俺の彼女は妹的な存在だった居候先の娘です

作者: 35

「にーさん、好きです」


俺こと柴田俊介しばたしゅんすけに告白してくれた女の子は俺の予想を大きく裏切る相手だった。


彼女いない暦18年。受験を控えた俺にはもう高校生の間での彼女ができることはありえないと思っていた。


そんな俺を好いてくれたのは、ずっと妹のように思っていた2歳年下の石塚いしづかさきこ、通称さきちゃんであった。




彼女と俺の関係は幼馴染ともいえなくもないが、実際に一緒に過ごした時間はとても短い。

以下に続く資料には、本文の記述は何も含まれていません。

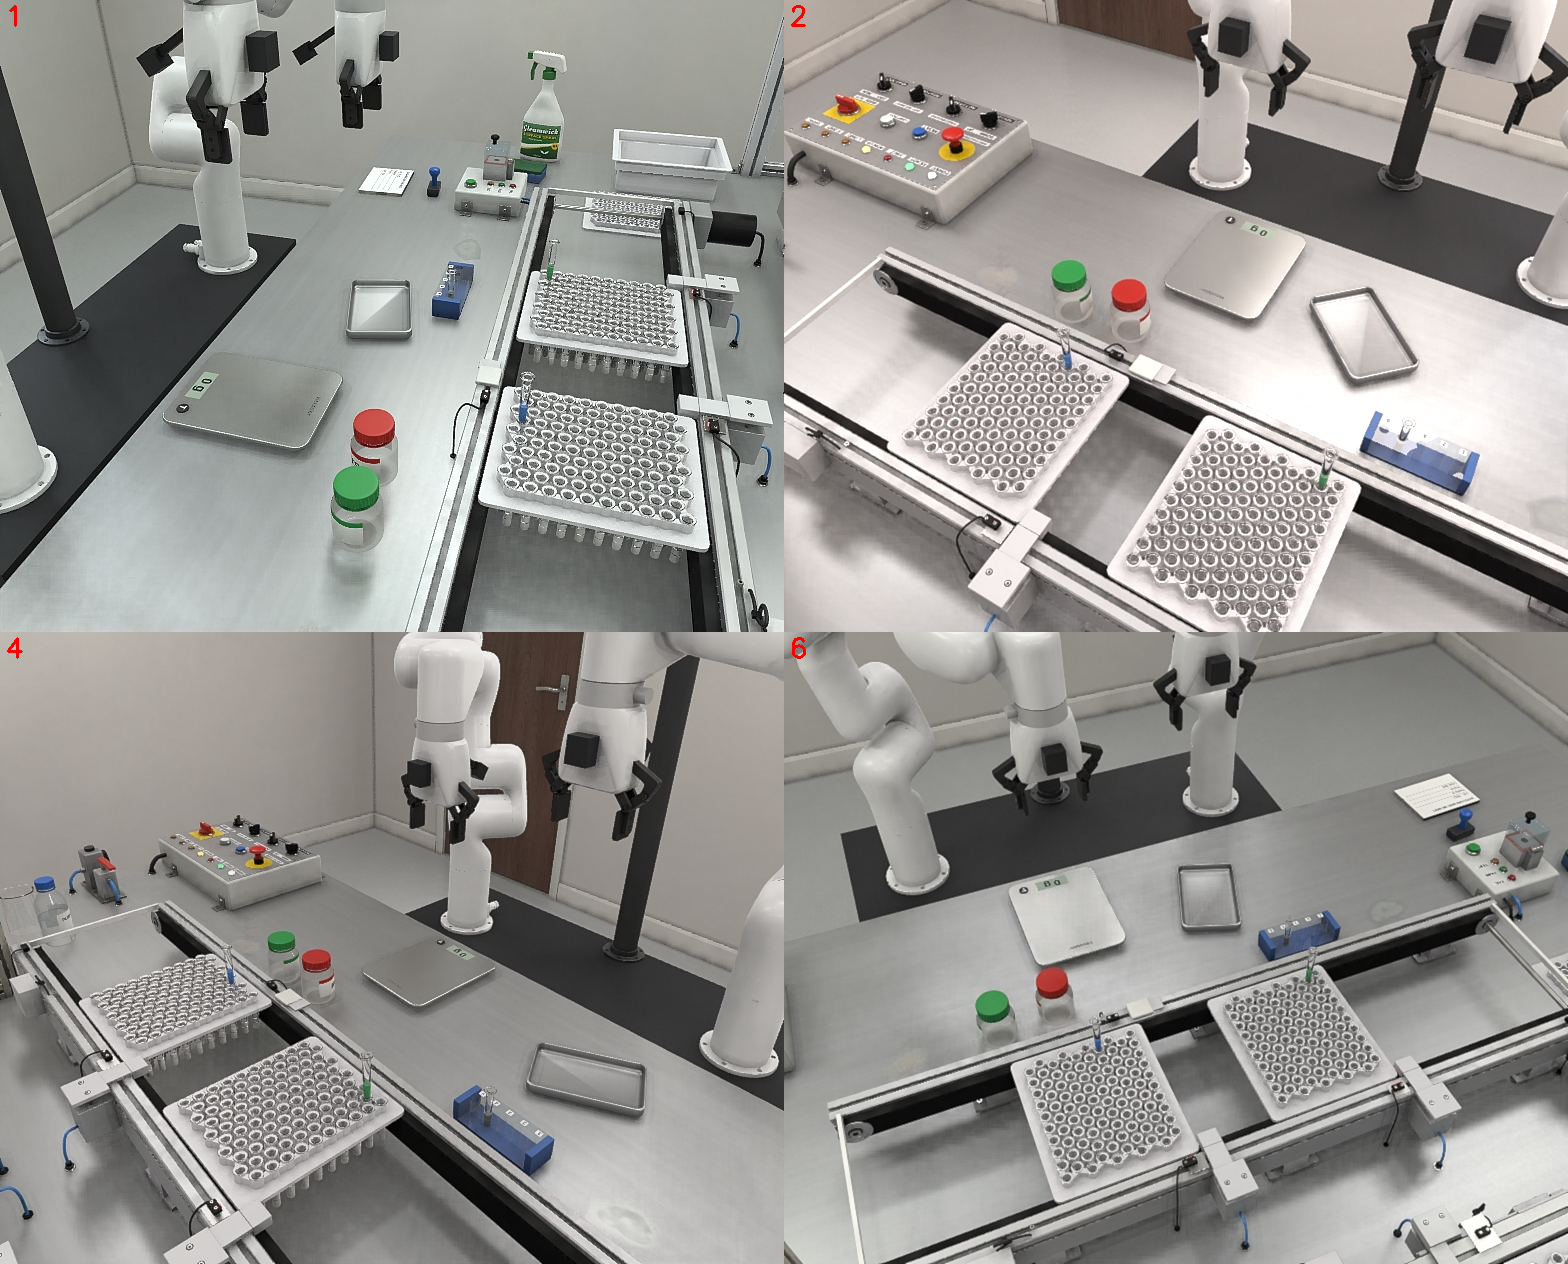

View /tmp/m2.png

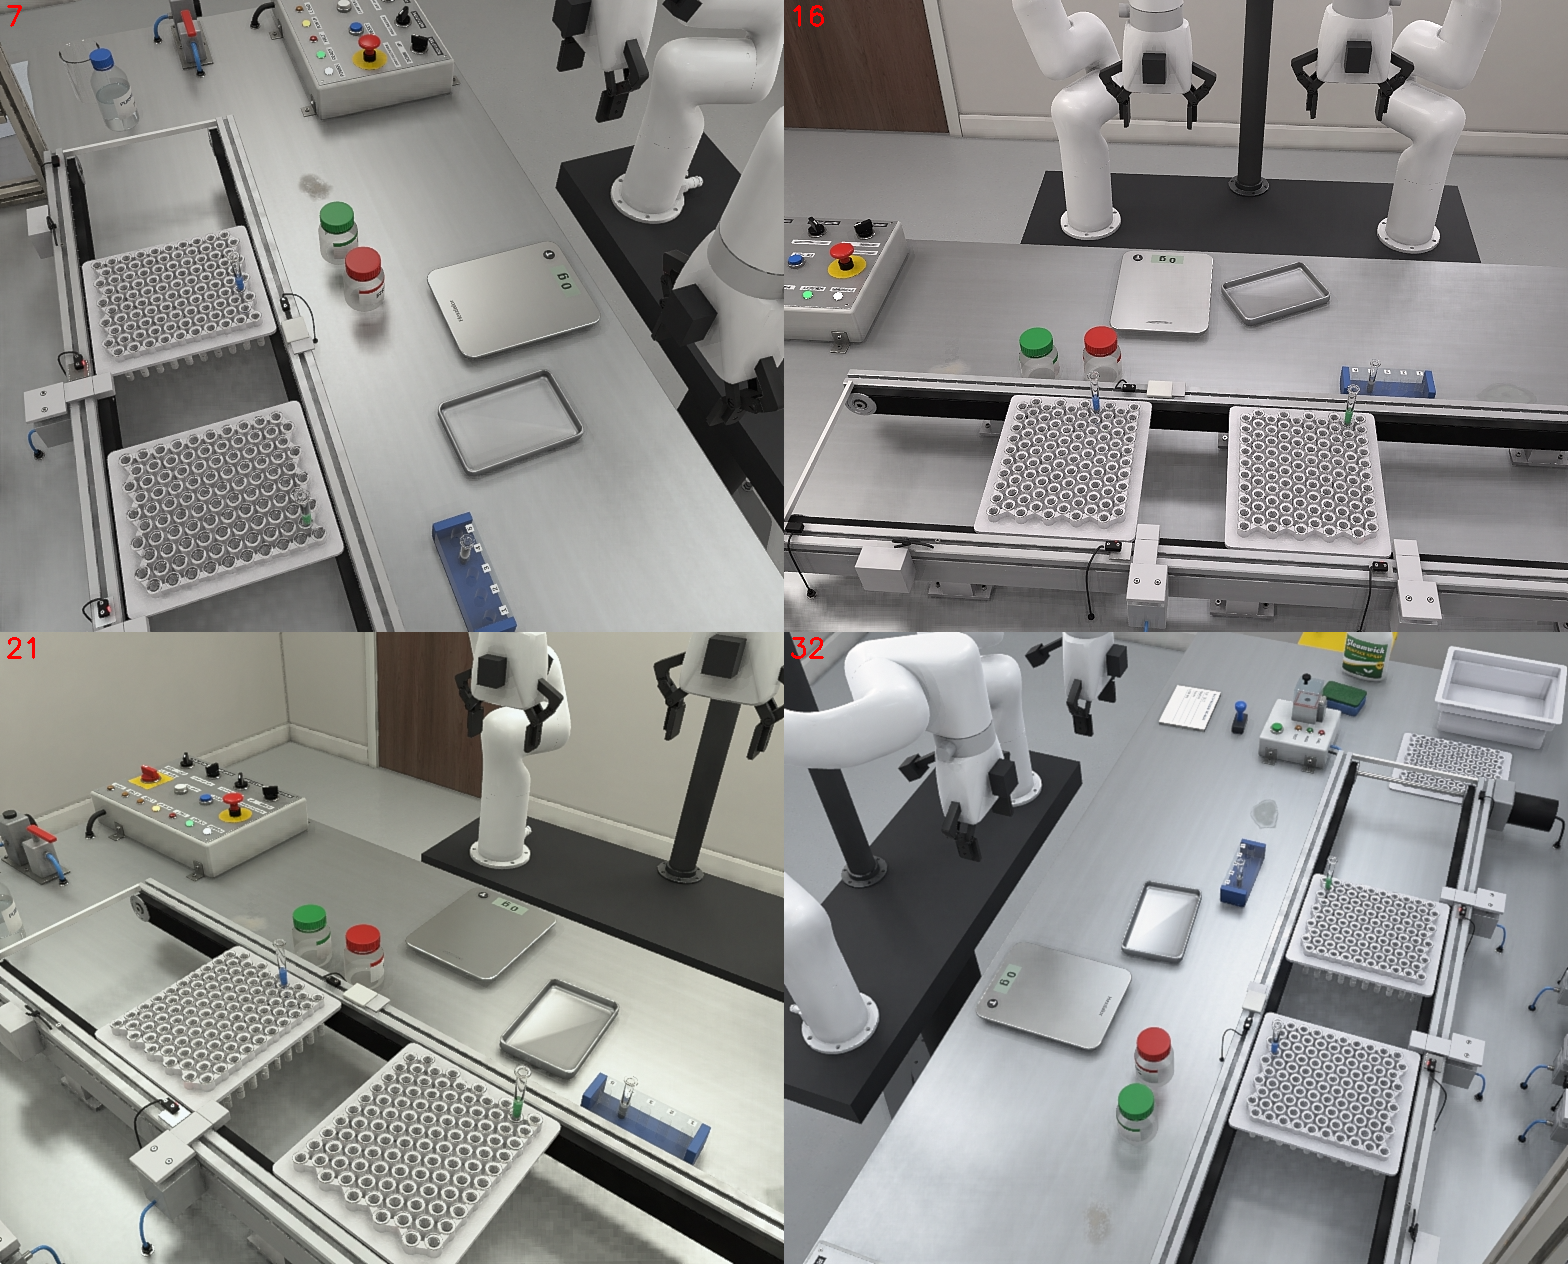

関係は俺の母親の幼馴染の従姉妹の子供という微妙に遠い関係なのだが、母親が幼馴染と家族ぐるみの付き合いがあって、その従姉妹も隣町に住んでいたので、実質3家族で仲良くしていたらしい。その付き合いが大人になっても続いて、俺とさきちゃんは小さい頃一緒に遊ぶことも多くあった。俺をにーさんと呼び、妙に懐いてくれてはいたが、妙に俺をからかうことも多かった。


俺には妹がいたので、第2の妹みたいな感じだったな。


そして高校生になってから、少し通うのが遠い学校に合格して、電車通学をする予定だったが、偶然学校が近いということで、母から石塚家で居候の話が出たのである。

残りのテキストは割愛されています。